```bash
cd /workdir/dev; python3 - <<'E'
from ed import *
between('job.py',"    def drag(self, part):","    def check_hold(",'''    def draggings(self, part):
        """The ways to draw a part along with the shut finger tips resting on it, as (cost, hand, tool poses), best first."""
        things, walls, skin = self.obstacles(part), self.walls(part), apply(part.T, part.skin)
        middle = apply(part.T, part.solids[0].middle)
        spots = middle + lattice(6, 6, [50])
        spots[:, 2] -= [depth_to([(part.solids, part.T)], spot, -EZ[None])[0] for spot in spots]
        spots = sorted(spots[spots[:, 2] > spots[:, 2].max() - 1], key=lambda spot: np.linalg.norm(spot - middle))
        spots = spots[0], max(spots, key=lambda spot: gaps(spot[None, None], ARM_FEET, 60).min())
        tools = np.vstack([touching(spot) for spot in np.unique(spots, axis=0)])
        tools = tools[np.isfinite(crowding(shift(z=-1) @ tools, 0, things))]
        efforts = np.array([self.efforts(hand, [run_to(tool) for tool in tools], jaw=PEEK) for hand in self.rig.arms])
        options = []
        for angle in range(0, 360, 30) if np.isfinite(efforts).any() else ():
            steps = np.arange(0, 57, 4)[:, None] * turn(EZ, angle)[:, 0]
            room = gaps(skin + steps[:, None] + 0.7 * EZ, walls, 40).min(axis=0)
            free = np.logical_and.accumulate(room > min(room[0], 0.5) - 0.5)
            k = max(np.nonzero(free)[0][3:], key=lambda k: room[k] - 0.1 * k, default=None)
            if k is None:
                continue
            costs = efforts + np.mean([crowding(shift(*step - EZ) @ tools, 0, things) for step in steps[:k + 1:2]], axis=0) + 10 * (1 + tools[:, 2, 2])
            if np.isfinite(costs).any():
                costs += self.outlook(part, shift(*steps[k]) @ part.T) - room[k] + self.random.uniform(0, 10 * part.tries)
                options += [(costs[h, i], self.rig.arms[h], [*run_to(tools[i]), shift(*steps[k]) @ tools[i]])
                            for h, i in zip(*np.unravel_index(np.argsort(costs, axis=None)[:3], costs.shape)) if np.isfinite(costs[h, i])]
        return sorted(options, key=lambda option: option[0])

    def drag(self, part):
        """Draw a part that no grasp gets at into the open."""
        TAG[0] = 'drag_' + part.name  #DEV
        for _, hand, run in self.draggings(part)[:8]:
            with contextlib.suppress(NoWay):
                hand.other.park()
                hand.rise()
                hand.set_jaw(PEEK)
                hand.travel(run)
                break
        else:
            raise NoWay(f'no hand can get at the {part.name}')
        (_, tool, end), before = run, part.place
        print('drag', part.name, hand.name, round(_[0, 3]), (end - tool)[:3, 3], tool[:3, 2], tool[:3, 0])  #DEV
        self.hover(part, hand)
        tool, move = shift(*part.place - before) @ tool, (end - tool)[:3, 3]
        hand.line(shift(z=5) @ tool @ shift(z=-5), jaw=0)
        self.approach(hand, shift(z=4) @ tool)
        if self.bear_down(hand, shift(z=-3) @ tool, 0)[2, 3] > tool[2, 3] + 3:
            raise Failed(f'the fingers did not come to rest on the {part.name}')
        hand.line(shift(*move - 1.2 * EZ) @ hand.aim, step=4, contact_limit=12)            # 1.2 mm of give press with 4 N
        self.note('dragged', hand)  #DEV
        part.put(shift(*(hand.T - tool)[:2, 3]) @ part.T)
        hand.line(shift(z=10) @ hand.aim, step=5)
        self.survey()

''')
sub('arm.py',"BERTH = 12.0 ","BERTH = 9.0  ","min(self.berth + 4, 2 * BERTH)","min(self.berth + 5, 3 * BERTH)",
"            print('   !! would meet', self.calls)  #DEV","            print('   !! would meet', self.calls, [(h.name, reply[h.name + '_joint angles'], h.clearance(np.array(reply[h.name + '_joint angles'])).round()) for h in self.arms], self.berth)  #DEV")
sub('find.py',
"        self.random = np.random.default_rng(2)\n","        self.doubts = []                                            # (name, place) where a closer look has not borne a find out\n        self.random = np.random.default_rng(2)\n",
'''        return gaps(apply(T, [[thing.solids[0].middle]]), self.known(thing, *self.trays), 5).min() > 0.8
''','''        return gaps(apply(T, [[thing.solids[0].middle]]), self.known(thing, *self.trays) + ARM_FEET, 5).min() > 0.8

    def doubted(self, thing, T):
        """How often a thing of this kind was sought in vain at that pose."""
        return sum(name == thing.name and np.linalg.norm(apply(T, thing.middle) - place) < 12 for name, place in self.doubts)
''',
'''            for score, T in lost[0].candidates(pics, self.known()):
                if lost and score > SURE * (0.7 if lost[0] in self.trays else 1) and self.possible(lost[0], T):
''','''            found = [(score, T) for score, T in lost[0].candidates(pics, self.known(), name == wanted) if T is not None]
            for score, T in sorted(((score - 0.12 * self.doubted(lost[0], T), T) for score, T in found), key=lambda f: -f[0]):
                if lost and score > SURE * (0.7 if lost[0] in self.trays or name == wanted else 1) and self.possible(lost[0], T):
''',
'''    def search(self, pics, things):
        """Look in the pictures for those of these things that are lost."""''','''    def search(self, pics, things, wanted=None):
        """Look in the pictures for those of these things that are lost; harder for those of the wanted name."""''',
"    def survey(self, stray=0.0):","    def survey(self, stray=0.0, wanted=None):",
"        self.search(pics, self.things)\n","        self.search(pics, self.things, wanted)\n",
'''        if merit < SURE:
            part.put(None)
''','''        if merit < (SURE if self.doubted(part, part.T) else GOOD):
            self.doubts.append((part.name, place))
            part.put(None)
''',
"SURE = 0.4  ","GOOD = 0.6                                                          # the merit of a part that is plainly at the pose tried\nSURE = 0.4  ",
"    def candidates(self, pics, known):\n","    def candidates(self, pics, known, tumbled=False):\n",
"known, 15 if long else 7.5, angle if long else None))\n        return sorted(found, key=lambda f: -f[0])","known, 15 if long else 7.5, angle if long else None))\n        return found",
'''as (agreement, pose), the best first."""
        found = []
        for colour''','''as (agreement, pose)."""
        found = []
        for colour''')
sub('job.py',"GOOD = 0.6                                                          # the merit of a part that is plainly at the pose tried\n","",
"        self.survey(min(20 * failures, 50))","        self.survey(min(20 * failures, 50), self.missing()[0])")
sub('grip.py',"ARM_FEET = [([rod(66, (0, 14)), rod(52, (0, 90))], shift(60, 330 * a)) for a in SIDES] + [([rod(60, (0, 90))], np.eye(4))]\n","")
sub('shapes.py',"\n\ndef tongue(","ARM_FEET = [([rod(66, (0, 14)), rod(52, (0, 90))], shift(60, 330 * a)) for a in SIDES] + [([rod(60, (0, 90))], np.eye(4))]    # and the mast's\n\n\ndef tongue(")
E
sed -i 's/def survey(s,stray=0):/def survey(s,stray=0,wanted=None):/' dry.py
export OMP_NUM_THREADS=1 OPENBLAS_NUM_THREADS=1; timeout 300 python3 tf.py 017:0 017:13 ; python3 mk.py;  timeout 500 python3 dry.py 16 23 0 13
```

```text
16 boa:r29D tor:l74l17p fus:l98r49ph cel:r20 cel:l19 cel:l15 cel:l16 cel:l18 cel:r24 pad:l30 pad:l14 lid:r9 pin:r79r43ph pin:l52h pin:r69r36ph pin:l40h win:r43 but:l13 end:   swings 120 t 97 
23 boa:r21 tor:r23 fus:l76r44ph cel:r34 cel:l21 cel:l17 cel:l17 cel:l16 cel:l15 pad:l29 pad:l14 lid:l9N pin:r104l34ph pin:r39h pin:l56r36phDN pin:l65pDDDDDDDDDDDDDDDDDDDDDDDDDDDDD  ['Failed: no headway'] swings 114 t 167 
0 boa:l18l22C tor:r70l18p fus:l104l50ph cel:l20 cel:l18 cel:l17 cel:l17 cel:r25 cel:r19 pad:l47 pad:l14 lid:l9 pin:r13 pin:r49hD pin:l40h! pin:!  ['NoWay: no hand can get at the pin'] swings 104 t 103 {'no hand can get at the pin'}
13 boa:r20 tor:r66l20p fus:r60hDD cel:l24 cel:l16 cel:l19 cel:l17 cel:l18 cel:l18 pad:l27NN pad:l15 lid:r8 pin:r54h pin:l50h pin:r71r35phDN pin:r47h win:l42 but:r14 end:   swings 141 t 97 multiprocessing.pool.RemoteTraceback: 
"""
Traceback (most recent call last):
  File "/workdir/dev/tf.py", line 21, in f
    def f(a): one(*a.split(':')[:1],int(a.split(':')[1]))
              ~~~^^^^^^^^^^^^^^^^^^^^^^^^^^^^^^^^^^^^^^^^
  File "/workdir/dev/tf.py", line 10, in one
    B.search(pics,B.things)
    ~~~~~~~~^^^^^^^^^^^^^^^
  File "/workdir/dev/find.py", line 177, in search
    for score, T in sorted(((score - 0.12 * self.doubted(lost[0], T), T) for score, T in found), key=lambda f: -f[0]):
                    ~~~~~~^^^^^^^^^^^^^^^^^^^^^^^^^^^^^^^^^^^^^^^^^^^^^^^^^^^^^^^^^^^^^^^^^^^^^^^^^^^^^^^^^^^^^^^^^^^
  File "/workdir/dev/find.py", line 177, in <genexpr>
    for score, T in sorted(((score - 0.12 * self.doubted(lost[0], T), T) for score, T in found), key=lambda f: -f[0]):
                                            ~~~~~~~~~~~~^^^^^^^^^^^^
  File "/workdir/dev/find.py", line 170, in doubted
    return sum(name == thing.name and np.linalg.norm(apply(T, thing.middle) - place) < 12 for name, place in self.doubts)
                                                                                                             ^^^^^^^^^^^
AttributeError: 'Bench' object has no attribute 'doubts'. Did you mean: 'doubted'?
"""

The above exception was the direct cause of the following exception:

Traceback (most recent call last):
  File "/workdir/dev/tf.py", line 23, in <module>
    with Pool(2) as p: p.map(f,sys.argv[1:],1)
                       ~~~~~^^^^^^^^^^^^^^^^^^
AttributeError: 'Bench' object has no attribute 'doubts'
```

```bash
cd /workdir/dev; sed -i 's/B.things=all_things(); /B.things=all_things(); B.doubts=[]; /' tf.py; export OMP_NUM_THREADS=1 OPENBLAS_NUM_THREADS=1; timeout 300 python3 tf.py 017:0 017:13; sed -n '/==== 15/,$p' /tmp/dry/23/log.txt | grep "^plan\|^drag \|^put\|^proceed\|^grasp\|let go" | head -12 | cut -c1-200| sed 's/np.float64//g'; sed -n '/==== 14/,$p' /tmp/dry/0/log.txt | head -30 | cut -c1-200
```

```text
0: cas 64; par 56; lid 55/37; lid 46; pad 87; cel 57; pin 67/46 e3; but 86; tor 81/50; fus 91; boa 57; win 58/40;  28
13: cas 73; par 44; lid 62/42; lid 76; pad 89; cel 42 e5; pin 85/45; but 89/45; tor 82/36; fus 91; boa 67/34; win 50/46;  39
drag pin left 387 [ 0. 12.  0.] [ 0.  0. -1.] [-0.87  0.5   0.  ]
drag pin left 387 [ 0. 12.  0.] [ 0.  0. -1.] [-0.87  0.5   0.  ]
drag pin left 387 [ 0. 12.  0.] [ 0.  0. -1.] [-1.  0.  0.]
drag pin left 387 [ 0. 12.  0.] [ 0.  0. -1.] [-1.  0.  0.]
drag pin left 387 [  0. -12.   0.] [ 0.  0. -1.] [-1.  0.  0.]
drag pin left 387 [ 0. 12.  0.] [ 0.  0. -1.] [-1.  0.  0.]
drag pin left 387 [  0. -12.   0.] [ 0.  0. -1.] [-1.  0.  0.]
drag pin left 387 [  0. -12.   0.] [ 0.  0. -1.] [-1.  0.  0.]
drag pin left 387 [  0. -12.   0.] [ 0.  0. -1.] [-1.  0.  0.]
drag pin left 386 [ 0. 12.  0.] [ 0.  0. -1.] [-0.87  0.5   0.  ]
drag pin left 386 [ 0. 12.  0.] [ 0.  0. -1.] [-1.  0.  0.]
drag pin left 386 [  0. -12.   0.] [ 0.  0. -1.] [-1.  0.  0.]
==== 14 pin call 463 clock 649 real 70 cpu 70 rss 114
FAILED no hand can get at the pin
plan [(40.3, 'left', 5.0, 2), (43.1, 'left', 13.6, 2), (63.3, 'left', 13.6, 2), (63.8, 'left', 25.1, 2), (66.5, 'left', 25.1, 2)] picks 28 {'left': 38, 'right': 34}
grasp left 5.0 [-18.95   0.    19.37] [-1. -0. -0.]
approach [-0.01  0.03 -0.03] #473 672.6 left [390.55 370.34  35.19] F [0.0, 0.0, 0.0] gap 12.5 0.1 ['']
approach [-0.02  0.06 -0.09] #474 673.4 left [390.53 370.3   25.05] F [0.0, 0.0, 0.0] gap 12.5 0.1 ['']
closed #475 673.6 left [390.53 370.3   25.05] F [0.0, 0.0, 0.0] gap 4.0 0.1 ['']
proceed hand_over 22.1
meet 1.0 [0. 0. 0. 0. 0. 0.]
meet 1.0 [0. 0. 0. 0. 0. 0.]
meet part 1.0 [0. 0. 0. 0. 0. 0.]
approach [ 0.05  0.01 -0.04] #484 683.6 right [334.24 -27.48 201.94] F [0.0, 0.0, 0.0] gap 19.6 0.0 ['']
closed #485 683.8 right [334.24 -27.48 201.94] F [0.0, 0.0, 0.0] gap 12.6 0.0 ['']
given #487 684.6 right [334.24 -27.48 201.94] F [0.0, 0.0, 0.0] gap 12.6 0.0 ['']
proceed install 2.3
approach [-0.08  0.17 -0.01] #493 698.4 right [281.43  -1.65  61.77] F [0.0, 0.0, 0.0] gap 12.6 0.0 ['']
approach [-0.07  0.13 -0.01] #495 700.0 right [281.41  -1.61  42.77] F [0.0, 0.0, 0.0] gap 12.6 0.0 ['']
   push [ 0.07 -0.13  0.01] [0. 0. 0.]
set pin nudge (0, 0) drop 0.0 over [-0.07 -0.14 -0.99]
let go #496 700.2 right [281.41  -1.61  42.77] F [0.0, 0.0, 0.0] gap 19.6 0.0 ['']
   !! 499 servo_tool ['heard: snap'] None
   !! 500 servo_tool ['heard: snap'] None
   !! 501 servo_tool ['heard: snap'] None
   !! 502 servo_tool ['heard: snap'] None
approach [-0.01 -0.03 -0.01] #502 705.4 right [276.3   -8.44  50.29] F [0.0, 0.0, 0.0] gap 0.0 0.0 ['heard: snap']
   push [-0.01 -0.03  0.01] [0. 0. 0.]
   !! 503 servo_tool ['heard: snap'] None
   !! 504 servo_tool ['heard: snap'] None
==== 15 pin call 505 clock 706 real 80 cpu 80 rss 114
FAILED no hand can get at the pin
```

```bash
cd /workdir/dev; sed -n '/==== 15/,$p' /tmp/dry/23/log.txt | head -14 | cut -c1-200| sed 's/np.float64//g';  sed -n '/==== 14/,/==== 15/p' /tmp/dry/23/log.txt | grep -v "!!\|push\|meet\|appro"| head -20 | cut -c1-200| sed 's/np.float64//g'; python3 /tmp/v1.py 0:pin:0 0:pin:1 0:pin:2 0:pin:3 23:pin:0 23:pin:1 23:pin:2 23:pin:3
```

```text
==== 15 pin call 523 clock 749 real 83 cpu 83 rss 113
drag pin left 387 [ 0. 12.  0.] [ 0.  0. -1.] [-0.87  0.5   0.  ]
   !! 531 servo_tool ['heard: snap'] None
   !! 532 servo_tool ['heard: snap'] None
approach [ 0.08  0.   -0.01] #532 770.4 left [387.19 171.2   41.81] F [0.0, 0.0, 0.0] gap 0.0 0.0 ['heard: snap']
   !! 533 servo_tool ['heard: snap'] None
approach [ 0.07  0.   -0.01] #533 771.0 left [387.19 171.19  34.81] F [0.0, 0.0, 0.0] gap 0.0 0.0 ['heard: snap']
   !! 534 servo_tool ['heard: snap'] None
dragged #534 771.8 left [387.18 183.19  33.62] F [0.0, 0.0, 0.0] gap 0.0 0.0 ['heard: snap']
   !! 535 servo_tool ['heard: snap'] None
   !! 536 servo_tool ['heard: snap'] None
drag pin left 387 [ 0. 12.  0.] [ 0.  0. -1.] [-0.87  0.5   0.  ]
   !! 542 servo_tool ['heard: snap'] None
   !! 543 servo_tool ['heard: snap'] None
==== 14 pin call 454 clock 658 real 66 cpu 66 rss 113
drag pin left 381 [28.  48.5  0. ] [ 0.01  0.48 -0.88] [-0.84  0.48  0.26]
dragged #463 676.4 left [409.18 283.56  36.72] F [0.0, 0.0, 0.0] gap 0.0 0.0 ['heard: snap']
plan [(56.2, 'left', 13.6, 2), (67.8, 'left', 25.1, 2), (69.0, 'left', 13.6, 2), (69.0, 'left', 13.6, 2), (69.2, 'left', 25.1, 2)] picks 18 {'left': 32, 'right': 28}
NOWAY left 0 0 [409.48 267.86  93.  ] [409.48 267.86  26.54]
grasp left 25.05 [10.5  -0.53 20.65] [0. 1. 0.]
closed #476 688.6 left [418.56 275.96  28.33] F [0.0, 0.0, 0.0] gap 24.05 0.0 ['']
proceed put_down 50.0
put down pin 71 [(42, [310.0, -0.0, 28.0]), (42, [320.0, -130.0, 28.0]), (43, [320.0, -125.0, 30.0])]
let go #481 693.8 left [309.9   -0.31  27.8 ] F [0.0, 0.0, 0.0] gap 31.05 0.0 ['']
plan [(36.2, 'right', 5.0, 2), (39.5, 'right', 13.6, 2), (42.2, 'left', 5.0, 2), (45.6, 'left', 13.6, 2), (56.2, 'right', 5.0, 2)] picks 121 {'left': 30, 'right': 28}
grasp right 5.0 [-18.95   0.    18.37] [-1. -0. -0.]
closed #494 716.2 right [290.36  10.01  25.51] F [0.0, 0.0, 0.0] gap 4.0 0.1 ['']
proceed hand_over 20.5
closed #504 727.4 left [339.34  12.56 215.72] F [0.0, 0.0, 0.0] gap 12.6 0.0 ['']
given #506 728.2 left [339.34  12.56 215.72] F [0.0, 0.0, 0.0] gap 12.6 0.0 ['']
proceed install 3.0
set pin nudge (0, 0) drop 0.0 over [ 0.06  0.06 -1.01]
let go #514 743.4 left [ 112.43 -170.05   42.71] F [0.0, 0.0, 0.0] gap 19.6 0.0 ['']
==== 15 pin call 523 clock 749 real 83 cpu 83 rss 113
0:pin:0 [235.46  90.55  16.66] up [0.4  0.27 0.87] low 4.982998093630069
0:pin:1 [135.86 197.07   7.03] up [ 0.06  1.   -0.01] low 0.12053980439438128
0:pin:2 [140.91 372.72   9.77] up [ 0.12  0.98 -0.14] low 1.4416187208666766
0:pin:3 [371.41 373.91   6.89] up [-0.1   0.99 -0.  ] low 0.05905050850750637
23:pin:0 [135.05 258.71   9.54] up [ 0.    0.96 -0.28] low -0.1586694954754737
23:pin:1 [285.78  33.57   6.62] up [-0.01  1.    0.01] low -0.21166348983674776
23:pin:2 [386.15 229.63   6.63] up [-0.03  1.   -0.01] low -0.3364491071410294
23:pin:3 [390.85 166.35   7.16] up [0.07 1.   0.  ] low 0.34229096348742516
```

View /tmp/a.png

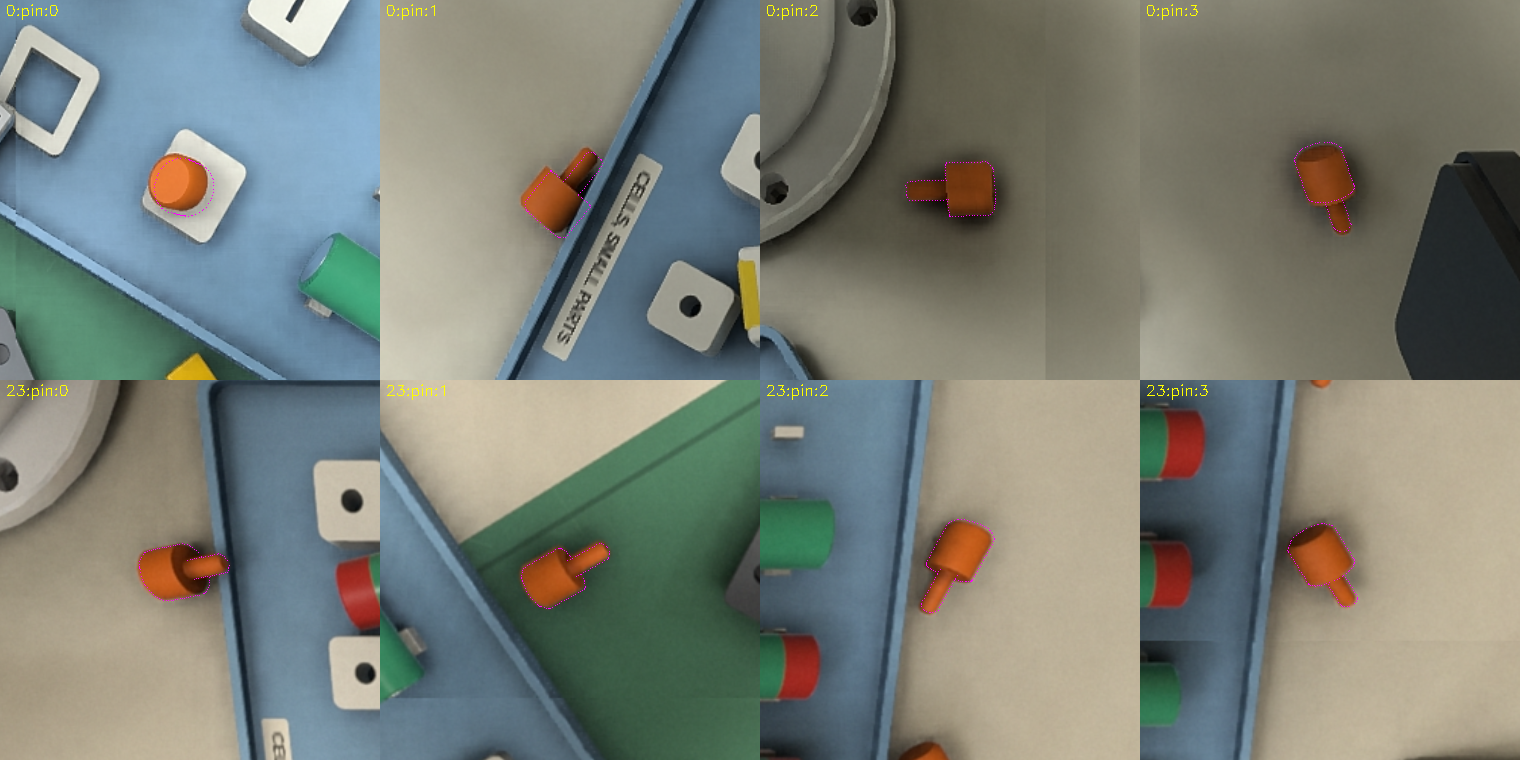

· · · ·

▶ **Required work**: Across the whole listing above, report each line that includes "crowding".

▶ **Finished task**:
        tools = tools[np.isfinite(crowding(shift(z=-1) @ tools, 0, things))]
            costs = efforts + np.mean([crowding(shift(*step - EZ) @ tools, 0, things) for step in steps[:k + 1:2]], axis=0) + 10 * (1 + tools[:, 2, 2])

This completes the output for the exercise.